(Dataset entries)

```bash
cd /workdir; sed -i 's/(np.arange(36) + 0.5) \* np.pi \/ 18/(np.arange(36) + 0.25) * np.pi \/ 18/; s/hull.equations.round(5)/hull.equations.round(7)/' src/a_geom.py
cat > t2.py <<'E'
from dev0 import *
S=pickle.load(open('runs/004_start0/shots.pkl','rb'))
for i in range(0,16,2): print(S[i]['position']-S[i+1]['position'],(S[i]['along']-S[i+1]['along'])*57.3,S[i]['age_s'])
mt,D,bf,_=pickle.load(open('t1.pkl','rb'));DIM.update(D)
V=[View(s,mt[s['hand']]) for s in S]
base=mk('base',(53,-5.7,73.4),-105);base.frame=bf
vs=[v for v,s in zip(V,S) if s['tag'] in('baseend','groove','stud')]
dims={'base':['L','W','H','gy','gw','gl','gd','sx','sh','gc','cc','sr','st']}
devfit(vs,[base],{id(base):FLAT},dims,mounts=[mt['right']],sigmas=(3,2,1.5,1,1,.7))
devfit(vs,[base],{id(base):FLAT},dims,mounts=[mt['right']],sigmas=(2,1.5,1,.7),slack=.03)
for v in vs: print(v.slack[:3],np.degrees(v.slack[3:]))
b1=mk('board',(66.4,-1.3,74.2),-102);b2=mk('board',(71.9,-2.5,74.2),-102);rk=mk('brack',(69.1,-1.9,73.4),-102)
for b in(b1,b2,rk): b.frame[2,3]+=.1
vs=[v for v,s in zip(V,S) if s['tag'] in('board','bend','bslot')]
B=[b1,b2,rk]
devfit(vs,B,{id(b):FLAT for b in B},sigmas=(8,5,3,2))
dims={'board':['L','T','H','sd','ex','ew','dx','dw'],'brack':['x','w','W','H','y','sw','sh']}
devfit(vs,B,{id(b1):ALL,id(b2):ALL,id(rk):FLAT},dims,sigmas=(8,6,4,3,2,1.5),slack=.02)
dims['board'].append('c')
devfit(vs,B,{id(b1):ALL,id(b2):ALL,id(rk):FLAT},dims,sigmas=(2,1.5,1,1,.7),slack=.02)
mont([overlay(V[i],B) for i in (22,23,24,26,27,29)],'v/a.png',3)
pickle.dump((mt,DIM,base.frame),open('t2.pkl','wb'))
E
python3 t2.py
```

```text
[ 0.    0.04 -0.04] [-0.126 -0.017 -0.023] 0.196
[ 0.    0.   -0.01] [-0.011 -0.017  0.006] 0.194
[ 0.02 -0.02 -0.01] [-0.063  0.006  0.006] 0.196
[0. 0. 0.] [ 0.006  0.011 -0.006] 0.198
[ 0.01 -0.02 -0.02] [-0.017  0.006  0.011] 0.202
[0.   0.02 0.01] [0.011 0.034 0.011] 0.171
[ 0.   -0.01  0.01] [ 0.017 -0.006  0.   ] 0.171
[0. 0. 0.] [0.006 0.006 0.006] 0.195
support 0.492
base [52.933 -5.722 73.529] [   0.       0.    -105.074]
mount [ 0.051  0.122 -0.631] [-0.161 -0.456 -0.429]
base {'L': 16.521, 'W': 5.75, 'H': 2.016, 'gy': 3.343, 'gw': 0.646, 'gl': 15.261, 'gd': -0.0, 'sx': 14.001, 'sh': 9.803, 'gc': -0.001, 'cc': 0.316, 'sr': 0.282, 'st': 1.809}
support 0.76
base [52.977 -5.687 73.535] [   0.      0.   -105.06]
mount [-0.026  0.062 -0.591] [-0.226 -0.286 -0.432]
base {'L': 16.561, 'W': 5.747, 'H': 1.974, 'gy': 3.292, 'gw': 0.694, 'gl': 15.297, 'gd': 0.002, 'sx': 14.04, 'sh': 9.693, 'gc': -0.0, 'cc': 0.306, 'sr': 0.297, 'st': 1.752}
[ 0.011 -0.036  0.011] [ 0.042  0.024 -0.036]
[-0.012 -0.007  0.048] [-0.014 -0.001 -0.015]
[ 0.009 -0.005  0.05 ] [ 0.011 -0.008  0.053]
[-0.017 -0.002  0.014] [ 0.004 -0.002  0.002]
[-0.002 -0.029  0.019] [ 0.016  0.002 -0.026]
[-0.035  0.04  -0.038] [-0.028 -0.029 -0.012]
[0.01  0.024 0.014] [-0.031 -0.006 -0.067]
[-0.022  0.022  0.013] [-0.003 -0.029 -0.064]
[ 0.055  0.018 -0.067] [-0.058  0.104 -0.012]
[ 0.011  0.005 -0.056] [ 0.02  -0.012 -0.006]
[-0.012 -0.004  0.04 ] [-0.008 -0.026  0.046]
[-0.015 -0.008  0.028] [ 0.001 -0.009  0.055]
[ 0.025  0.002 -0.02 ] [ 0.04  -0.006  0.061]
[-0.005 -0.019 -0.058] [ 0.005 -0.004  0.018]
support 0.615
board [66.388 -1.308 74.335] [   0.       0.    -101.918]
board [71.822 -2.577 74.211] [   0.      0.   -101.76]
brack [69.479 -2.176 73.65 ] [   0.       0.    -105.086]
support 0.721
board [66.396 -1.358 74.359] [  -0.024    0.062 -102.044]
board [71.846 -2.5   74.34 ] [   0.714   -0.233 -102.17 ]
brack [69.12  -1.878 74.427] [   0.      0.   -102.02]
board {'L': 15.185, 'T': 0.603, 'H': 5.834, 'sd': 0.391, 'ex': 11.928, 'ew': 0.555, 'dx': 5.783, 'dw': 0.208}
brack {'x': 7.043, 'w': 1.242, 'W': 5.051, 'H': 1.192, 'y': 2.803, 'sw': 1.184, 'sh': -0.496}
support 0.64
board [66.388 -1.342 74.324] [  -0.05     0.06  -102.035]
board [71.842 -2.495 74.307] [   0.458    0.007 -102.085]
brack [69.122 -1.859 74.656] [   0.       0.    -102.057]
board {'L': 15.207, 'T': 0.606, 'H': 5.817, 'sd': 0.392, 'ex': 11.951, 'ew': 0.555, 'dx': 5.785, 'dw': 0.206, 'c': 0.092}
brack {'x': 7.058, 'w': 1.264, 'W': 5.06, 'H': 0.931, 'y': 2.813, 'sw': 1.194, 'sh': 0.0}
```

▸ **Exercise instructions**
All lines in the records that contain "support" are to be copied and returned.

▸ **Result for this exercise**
support 0.492
support 0.76
support 0.615
support 0.721
support 0.64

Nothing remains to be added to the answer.